When their house burns down, Pepe and son Pikku-Tuomas (Iivo Tuuri), move into the workers' dorm at the mine. As they no longer have time for ice fishing, Pikku-Tuomas devotes his time to a crush on Alissa (Ellen Herler), the new hairdresser. Indeed, he follows her to the hall where singing mystic Jaakko (Marc Gassot) casts such a spell that Pikku-Tuomas moves in with him and starts dwelling on the meaning of existence.


Until now, Pepe has taken each new setback with good grace, including the death of his mother, Imell (Ulla Tapaninen), after an encounter at the church with a hairy monster. But Pikku-Tuomas's defection proves the last straw and Pepe goads himself into action and challenges Jaakko during one of his well-attended meetings.


It's not easy to detect that a film that has been so remorselessly deadpan has actually ended on a downbeat. But Myllylahti seems to lose his way after Jaakko enters midway through this modern reworking of The Book of Job. Based on a woodcutter hired to chop a tree in Myllylahti's garden, Pepe remains an empathetic everyman who tries to make the best of the worst times. But, as the fates gang up to conspire against him, the occurrence of burning cars, balls of light and talking fish tip the muted unpredictability beyond the conscious evocation of the surrealism of Luis Buñuel and David Lynch.

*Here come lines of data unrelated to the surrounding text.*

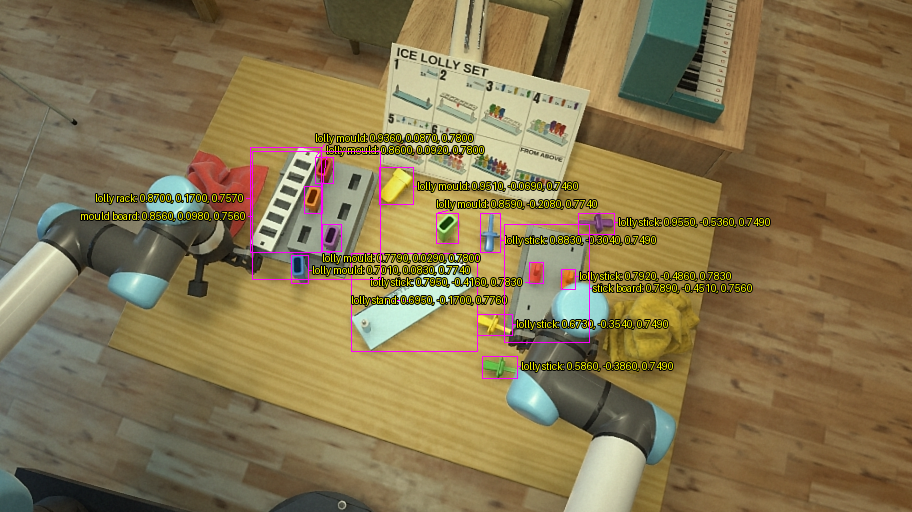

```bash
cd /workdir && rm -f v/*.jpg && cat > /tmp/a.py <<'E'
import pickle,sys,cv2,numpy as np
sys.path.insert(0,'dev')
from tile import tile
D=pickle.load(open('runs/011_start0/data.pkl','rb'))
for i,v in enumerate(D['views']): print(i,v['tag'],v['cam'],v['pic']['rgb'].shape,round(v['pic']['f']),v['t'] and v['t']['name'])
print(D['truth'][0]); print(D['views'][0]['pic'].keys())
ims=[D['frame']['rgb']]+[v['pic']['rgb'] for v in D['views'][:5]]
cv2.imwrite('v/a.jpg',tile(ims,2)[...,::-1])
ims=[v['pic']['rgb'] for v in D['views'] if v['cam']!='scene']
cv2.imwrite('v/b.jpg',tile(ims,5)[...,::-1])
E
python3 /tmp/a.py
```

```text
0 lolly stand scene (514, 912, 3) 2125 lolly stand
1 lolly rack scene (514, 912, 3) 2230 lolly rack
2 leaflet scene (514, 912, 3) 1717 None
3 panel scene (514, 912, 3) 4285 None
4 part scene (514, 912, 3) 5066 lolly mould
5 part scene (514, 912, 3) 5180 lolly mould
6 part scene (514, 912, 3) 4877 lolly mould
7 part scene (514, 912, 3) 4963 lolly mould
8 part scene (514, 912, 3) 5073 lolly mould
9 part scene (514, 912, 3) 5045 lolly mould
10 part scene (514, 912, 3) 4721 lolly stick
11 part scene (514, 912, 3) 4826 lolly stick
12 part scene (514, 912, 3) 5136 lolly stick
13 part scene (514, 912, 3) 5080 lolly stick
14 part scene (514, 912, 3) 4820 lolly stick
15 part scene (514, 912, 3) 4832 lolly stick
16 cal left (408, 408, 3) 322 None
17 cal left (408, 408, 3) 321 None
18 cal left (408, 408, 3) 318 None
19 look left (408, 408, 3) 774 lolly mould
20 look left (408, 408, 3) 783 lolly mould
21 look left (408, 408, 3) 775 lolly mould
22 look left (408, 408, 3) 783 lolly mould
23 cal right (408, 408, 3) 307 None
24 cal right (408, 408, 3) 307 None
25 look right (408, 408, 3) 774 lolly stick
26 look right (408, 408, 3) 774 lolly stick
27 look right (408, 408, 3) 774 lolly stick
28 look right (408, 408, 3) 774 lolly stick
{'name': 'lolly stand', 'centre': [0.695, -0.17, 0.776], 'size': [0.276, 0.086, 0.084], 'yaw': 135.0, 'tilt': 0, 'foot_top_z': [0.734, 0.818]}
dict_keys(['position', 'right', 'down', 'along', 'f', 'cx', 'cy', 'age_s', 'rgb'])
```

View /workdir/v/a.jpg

Jarkko Lahti's impassive performance remain droll, as does Milja Aho's production design, even as Arsen Sarkisiants's widescreen camerawork and Dane Jonas Struck's score hint at more sombre undercurrents. The influence of Kaurismäki and Roy Andersson are clear, but Myllylahti has also cited Robert Bresson as an inspiration on the shooting style and the pacing of Jussi Rautaniemi's editing. Following on from the admired short, The Tiger (2018), this is destined to become a cult favourite.